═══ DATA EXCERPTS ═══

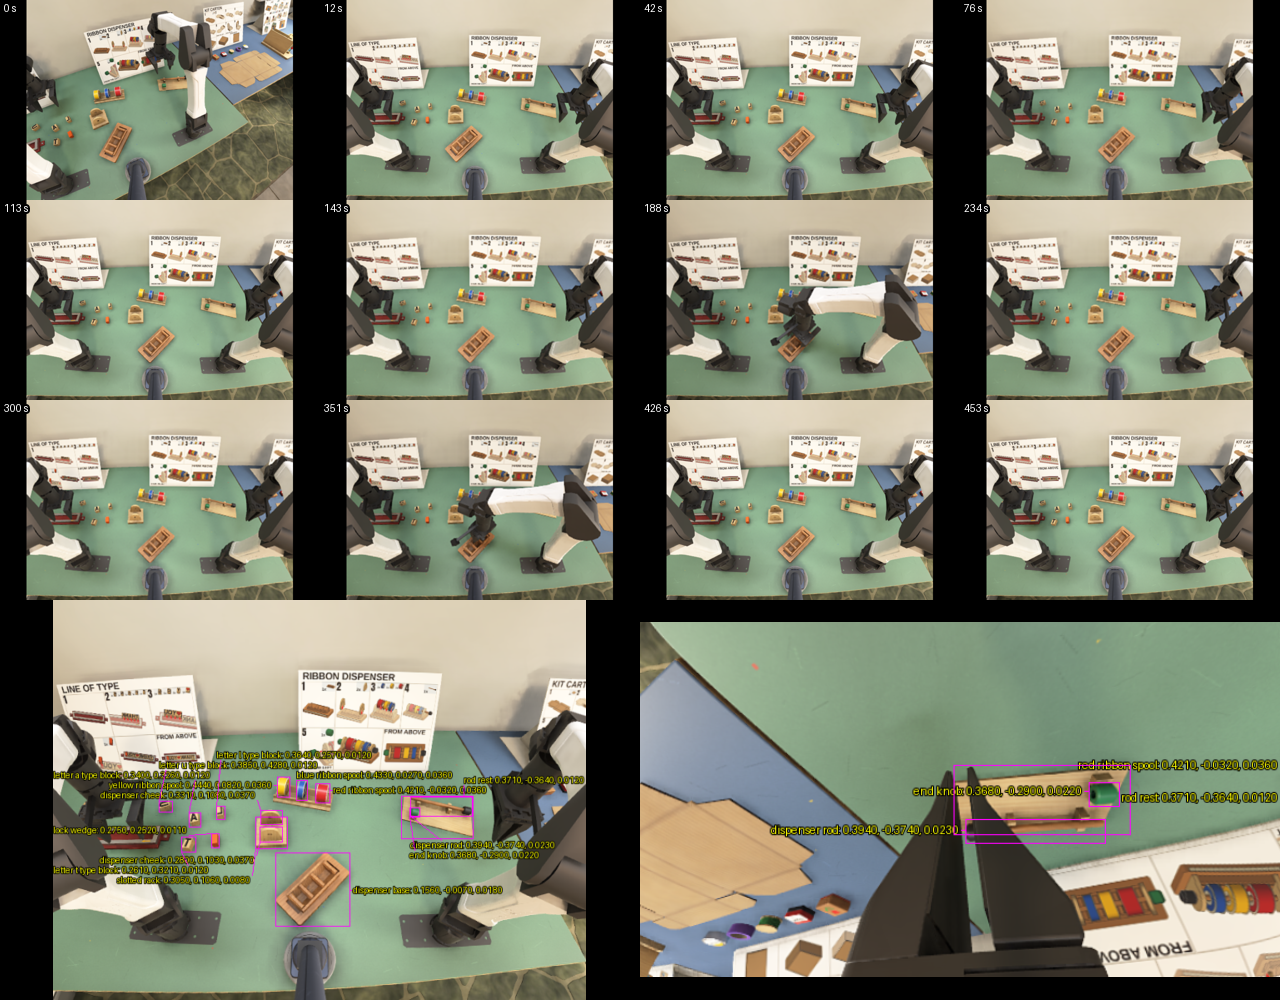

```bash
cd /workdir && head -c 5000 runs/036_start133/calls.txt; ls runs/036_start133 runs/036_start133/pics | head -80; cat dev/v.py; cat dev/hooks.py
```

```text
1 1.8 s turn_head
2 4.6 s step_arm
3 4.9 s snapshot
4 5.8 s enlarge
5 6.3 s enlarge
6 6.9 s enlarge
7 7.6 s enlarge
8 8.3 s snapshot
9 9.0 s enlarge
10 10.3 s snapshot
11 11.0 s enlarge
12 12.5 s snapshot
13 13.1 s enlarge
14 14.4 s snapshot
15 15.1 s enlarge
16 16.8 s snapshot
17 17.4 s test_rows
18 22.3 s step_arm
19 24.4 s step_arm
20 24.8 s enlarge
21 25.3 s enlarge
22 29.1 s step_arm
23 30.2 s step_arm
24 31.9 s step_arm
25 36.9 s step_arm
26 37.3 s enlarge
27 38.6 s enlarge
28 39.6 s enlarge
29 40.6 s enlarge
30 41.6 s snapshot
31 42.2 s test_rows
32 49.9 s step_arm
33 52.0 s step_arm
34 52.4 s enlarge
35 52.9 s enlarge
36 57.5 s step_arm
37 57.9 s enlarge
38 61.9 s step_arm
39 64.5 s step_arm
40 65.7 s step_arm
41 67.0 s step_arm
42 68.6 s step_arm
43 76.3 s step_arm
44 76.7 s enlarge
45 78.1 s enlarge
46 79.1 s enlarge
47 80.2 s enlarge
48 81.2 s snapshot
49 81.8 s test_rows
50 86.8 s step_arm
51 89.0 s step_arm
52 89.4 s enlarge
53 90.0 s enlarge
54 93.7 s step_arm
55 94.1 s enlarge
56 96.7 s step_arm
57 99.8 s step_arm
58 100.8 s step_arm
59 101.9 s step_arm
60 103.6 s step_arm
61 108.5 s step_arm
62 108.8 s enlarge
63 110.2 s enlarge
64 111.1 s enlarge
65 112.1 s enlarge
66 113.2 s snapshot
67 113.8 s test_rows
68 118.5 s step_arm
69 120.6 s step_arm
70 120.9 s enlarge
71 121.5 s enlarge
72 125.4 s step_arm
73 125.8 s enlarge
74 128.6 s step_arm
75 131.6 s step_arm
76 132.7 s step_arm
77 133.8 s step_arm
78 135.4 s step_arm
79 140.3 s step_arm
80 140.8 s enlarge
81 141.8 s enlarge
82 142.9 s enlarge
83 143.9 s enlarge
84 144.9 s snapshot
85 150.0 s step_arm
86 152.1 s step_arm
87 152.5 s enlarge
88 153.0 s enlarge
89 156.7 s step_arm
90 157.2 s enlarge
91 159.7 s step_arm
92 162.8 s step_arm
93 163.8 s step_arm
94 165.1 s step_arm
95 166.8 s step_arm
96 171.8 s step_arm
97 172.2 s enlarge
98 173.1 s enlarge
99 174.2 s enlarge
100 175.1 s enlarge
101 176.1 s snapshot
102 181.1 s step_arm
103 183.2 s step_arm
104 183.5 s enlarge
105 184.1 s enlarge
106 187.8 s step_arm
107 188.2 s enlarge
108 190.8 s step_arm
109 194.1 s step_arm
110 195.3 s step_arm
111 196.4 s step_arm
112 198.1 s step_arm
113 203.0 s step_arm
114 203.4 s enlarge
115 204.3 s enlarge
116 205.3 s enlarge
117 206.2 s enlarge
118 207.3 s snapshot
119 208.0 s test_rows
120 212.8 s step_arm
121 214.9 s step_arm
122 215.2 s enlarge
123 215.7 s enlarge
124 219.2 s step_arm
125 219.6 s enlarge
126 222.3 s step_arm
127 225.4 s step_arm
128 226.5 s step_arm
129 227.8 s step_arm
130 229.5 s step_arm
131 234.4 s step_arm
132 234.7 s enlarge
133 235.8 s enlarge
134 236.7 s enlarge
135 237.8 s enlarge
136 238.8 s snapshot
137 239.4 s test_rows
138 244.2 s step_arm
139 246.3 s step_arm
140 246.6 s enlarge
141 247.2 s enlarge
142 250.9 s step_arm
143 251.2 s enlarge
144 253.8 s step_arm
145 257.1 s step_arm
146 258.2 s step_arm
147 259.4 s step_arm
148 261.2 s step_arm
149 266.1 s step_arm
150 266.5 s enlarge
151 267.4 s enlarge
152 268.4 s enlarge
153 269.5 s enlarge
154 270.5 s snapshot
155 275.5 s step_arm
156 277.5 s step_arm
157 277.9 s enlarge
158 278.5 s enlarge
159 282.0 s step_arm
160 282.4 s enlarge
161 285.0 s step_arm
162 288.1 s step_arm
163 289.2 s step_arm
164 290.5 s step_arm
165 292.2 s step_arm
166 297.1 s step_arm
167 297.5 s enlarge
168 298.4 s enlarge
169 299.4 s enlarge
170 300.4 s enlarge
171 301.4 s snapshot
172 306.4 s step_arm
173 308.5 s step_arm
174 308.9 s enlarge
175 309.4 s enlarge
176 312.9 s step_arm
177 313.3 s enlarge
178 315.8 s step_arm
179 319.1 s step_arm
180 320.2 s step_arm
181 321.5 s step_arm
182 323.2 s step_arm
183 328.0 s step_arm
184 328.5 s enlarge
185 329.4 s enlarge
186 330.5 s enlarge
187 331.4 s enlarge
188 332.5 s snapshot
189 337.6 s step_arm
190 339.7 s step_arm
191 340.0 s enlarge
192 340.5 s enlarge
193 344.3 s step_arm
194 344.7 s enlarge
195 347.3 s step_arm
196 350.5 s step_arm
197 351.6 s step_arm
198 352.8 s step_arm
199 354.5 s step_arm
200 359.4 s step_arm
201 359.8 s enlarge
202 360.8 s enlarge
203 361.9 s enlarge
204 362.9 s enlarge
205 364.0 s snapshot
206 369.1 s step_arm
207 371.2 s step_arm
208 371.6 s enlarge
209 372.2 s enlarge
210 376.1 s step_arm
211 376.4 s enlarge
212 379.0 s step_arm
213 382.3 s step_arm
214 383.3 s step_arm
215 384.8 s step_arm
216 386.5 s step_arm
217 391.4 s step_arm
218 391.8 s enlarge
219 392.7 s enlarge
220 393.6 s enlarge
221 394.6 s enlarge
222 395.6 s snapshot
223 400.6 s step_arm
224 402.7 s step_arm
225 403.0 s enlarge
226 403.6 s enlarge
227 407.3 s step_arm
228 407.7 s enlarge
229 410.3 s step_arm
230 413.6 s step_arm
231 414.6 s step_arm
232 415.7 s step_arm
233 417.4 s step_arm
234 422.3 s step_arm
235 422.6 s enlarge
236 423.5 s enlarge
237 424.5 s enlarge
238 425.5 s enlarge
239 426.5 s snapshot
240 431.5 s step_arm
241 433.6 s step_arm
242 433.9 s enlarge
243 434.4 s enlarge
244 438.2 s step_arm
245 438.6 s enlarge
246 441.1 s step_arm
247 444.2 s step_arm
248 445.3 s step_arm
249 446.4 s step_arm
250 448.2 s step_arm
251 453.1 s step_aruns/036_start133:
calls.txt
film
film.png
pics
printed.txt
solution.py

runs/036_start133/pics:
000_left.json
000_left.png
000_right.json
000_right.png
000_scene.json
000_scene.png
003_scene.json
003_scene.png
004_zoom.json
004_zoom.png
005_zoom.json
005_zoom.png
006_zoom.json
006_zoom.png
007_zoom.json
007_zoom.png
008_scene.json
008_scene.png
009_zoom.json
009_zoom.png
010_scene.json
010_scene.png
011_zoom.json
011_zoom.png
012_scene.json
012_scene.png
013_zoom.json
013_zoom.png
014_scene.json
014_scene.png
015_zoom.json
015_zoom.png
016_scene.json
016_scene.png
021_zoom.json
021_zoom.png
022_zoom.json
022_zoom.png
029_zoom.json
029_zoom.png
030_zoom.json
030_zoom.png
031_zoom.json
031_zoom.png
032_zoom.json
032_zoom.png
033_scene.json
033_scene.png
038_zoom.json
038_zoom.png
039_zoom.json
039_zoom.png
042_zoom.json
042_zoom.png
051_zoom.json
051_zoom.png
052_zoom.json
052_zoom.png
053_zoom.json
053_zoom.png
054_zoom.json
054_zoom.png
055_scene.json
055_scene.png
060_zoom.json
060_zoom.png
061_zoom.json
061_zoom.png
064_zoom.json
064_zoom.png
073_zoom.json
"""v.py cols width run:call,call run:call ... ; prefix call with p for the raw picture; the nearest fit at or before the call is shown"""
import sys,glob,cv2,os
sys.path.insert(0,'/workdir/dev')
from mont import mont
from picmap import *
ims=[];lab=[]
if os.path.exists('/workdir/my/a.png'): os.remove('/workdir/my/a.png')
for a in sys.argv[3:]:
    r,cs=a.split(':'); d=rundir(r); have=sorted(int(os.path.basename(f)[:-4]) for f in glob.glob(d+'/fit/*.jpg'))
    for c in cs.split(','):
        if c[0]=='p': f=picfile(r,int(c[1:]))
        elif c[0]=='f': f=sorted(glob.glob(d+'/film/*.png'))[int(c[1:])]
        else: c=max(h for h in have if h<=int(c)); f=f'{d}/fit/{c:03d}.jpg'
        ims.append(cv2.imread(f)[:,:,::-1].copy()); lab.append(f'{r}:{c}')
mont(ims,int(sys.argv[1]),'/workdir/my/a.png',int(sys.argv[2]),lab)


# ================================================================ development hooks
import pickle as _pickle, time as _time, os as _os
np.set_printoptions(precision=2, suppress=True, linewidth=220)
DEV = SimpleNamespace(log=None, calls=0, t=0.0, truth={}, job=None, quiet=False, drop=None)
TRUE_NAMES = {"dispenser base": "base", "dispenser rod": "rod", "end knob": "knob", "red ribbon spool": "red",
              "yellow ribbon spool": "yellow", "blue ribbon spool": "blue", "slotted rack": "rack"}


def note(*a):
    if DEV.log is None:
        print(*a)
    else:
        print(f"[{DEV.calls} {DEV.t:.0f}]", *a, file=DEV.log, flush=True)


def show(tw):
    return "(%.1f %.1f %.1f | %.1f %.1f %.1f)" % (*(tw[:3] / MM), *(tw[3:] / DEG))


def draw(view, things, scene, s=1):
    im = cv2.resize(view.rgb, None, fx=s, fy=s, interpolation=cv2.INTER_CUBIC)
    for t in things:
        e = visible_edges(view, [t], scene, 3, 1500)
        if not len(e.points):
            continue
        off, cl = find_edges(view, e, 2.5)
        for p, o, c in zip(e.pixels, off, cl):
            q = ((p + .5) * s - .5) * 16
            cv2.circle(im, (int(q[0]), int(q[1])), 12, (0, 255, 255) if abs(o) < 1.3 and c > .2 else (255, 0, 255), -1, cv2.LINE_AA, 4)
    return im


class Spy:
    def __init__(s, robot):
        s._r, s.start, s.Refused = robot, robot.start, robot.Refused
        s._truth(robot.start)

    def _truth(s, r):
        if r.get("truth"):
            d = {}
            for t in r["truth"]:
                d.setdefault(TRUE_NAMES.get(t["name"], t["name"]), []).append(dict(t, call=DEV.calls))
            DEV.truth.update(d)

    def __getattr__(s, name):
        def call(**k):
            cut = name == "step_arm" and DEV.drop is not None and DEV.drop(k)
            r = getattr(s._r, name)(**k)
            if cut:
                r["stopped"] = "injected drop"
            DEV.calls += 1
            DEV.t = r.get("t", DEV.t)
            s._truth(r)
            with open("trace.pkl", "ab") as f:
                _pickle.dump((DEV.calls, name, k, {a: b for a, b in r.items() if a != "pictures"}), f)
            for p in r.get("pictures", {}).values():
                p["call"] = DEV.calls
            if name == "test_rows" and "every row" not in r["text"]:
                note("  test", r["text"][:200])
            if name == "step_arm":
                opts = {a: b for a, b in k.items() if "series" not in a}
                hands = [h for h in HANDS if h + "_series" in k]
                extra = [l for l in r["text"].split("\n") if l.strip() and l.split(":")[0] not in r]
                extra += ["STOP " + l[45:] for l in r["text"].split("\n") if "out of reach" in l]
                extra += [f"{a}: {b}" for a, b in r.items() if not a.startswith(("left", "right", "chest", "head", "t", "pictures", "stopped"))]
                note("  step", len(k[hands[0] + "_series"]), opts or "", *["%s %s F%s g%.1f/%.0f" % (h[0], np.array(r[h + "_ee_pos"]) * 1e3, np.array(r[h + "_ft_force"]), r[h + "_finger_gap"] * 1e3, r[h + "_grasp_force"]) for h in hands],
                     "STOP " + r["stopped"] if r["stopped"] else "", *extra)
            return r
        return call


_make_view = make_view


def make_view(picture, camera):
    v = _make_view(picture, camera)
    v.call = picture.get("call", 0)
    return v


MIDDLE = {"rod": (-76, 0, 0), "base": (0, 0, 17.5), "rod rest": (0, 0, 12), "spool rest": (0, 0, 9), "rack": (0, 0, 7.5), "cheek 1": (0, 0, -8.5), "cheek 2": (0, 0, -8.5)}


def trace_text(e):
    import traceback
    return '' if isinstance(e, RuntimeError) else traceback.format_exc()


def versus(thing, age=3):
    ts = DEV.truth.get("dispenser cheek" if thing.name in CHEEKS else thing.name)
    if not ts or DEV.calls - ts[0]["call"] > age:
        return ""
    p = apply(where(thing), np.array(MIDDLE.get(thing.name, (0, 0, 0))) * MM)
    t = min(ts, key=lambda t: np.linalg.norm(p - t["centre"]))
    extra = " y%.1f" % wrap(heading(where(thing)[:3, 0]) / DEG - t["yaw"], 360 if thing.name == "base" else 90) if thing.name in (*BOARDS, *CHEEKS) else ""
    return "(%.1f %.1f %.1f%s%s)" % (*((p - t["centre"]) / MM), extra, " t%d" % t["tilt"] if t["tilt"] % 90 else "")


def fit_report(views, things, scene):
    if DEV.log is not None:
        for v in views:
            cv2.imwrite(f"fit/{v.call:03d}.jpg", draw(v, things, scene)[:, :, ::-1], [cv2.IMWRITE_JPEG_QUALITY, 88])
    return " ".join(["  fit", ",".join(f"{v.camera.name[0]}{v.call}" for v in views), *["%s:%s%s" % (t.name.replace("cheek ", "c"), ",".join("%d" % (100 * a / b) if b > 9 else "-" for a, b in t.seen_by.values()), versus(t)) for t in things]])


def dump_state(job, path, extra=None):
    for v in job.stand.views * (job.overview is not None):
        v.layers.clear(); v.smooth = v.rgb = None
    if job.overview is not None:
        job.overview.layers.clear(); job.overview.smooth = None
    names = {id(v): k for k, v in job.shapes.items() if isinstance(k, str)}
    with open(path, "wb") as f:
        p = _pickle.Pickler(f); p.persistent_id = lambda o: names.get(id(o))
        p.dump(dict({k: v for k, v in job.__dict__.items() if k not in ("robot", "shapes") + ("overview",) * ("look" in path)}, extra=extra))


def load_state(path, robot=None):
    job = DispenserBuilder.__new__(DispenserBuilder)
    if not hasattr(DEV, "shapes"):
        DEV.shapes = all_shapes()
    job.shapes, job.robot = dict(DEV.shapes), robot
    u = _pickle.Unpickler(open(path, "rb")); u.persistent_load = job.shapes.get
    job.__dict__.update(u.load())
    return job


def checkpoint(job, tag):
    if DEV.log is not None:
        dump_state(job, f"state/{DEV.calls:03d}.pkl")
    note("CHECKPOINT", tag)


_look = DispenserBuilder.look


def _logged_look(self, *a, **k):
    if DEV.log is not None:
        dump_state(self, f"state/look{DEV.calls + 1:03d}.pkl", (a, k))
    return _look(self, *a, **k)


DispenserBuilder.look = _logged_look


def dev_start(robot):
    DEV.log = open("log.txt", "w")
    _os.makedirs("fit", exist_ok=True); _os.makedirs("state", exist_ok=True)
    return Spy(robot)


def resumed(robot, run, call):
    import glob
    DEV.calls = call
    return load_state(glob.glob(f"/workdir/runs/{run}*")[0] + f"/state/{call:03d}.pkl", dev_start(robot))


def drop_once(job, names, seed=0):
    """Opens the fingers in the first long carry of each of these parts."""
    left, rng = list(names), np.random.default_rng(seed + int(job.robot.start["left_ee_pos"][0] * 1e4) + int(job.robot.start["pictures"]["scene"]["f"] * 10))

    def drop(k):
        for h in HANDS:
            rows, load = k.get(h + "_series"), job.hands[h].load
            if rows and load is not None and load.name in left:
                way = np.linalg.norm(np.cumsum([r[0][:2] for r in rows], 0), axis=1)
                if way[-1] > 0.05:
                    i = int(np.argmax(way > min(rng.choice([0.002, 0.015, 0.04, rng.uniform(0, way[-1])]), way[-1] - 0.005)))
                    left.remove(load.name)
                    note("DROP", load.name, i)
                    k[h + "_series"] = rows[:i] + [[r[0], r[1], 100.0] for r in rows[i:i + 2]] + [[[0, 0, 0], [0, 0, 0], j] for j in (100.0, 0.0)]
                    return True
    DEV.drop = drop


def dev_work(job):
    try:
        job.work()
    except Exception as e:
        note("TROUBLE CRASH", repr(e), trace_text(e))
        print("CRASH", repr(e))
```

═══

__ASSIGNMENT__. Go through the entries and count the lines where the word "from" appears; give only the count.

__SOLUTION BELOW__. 2